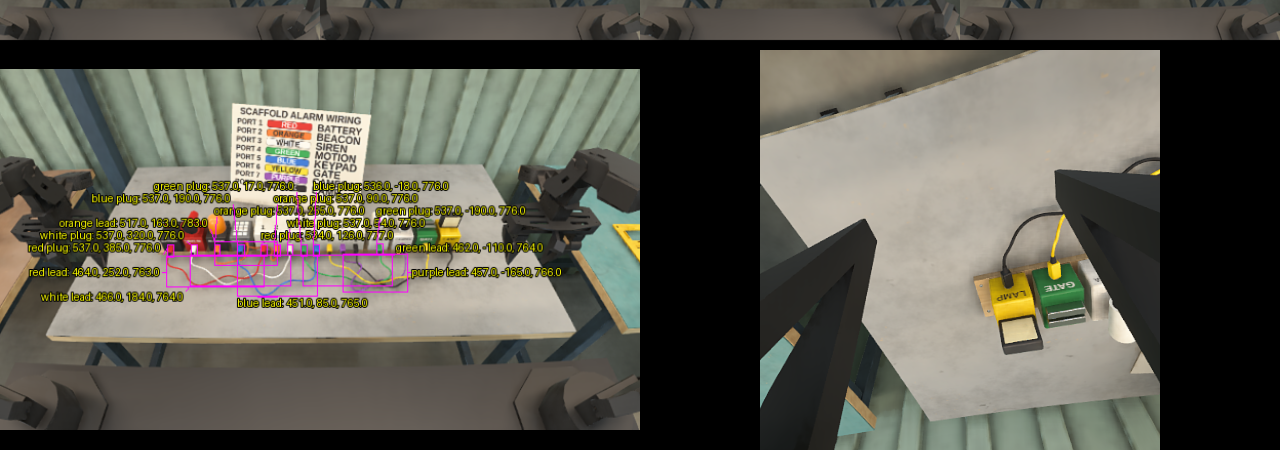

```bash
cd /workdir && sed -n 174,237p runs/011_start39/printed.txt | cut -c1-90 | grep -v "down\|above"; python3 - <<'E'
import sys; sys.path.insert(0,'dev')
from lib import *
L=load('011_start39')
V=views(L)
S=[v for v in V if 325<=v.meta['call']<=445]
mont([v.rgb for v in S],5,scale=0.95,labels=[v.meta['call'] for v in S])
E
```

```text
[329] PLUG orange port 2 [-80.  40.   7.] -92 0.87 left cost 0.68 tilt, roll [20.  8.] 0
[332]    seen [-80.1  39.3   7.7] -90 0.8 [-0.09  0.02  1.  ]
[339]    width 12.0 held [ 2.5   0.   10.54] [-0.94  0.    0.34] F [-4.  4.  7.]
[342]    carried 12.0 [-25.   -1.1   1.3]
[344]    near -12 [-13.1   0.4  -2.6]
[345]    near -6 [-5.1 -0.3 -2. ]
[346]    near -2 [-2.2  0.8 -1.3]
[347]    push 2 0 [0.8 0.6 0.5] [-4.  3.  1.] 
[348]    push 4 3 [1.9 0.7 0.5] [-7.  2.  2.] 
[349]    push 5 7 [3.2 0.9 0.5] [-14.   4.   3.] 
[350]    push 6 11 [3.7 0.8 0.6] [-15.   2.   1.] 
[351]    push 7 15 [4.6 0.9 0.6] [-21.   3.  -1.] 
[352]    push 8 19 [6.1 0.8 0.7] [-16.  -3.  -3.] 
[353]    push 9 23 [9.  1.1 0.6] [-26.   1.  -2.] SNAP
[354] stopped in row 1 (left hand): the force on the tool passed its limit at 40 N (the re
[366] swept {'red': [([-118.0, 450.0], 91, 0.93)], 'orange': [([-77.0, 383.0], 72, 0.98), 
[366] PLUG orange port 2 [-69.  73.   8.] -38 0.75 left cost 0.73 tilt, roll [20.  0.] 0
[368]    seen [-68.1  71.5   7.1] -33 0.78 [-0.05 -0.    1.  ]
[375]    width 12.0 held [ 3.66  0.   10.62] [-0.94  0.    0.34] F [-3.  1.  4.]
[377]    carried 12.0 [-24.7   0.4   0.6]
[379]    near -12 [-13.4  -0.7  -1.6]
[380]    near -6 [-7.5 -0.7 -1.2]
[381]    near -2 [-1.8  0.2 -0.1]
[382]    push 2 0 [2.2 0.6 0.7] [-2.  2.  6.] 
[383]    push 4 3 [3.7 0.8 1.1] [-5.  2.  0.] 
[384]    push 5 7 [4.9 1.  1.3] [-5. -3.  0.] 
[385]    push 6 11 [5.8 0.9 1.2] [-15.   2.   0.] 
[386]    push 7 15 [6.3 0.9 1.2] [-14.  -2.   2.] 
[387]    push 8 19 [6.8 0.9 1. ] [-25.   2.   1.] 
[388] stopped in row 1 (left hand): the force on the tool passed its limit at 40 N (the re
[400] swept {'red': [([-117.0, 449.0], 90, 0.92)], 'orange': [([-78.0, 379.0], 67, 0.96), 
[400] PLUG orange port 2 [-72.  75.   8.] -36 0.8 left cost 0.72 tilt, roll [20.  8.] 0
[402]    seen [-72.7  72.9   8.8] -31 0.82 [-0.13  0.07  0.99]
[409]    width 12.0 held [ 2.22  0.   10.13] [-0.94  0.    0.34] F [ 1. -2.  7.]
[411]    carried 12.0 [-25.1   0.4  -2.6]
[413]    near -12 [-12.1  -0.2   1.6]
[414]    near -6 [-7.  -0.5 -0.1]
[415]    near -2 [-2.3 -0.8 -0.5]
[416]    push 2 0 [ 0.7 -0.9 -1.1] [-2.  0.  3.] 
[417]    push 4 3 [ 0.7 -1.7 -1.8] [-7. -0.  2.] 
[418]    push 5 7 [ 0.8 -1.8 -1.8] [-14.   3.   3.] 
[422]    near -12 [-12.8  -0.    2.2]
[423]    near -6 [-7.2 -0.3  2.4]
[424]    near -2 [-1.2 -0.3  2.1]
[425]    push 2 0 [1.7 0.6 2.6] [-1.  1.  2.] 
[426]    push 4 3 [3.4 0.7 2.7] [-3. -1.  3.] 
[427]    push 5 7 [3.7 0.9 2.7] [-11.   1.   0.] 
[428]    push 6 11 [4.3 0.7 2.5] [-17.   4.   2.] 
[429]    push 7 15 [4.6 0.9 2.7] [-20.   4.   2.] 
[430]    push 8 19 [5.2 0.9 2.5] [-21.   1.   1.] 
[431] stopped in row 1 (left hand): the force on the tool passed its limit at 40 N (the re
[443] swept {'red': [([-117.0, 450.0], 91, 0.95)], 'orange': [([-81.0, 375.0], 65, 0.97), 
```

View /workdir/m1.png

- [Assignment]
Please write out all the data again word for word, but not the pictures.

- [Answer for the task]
```bash
cd /workdir && sed -n 174,237p runs/011_start39/printed.txt | cut -c1-90 | grep -v "down\|above"; python3 - <<'E'
import sys; sys.path.insert(0,'dev')
from lib import *
L=load('011_start39')
V=views(L)
S=[v for v in V if 325<=v.meta['call']<=445]
mont([v.rgb for v in S],5,scale=0.95,labels=[v.meta['call'] for v in S])
E
```

```text
[329] PLUG orange port 2 [-80.  40.   7.] -92 0.87 left cost 0.68 tilt, roll [20.  8.] 0
[332]    seen [-80.1  39.3   7.7] -90 0.8 [-0.09  0.02  1.  ]
[339]    width 12.0 held [ 2.5   0.   10.54] [-0.94  0.    0.34] F [-4.  4.  7.]
[342]    carried 12.0 [-25.   -1.1   1.3]
[344]    near -12 [-13.1   0.4  -2.6]
[345]    near -6 [-5.1 -0.3 -2. ]
[346]    near -2 [-2.2  0.8 -1.3]
[347]    push 2 0 [0.8 0.6 0.5] [-4.  3.  1.] 
[348]    push 4 3 [1.9 0.7 0.5] [-7.  2.  2.] 
[349]    push 5 7 [3.2 0.9 0.5] [-14.   4.   3.] 
[350]    push 6 11 [3.7 0.8 0.6] [-15.   2.   1.] 
[351]    push 7 15 [4.6 0.9 0.6] [-21.   3.  -1.] 
[352]    push 8 19 [6.1 0.8 0.7] [-16.  -3.  -3.] 
[353]    push 9 23 [9.  1.1 0.6] [-26.   1.  -2.] SNAP
[354] stopped in row 1 (left hand): the force on the tool passed its limit at 40 N (the re
[366] swept {'red': [([-118.0, 450.0], 91, 0.93)], 'orange': [([-77.0, 383.0], 72, 0.98), 
[366] PLUG orange port 2 [-69.  73.   8.] -38 0.75 left cost 0.73 tilt, roll [20.  0.] 0
[368]    seen [-68.1  71.5   7.1] -33 0.78 [-0.05 -0.    1.  ]
[375]    width 12.0 held [ 3.66  0.   10.62] [-0.94  0.    0.34] F [-3.  1.  4.]
[377]    carried 12.0 [-24.7   0.4   0.6]
[379]    near -12 [-13.4  -0.7  -1.6]
[380]    near -6 [-7.5 -0.7 -1.2]
[381]    near -2 [-1.8  0.2 -0.1]
[382]    push 2 0 [2.2 0.6 0.7] [-2.  2.  6.] 
[383]    push 4 3 [3.7 0.8 1.1] [-5.  2.  0.] 
[384]    push 5 7 [4.9 1.  1.3] [-5. -3.  0.] 
[385]    push 6 11 [5.8 0.9 1.2] [-15.   2.   0.] 
[386]    push 7 15 [6.3 0.9 1.2] [-14.  -2.   2.] 
[387]    push 8 19 [6.8 0.9 1. ] [-25.   2.   1.] 
[388] stopped in row 1 (left hand): the force on the tool passed its limit at 40 N (the re
[400] swept {'red': [([-117.0, 449.0], 90, 0.92)], 'orange': [([-78.0, 379.0], 67, 0.96), 
[400] PLUG orange port 2 [-72.  75.   8.] -36 0.8 left cost 0.72 tilt, roll [20.  8.] 0
[402]    seen [-72.7  72.9   8.8] -31 0.82 [-0.13  0.07  0.99]
[409]    width 12.0 held [ 2.22  0.   10.13] [-0.94  0.    0.34] F [ 1. -2.  7.]
[411]    carried 12.0 [-25.1   0.4  -2.6]
[413]    near -12 [-12.1  -0.2   1.6]
[414]    near -6 [-7.  -0.5 -0.1]
[415]    near -2 [-2.3 -0.8 -0.5]
[416]    push 2 0 [ 0.7 -0.9 -1.1] [-2.  0.  3.] 
[417]    push 4 3 [ 0.7 -1.7 -1.8] [-7. -0.  2.] 
[418]    push 5 7 [ 0.8 -1.8 -1.8] [-14.   3.   3.] 
[422]    near -12 [-12.8  -0.    2.2]
[423]    near -6 [-7.2 -0.3  2.4]
[424]    near -2 [-1.2 -0.3  2.1]
[425]    push 2 0 [1.7 0.6 2.6] [-1.  1.  2.] 
[426]    push 4 3 [3.4 0.7 2.7] [-3. -1.  3.] 
[427]    push 5 7 [3.7 0.9 2.7] [-11.   1.   0.] 
[428]    push 6 11 [4.3 0.7 2.5] [-17.   4.   2.] 
[429]    push 7 15 [4.6 0.9 2.7] [-20.   4.   2.] 
[430]    push 8 19 [5.2 0.9 2.5] [-21.   1.   1.] 
[431] stopped in row 1 (left hand): the force on the tool passed its limit at 40 N (the re
[443] swept {'red': [([-117.0, 450.0], 91, 0.95)], 'orange': [([-81.0, 375.0], 65, 0.97), 
```

View /workdir/m1.png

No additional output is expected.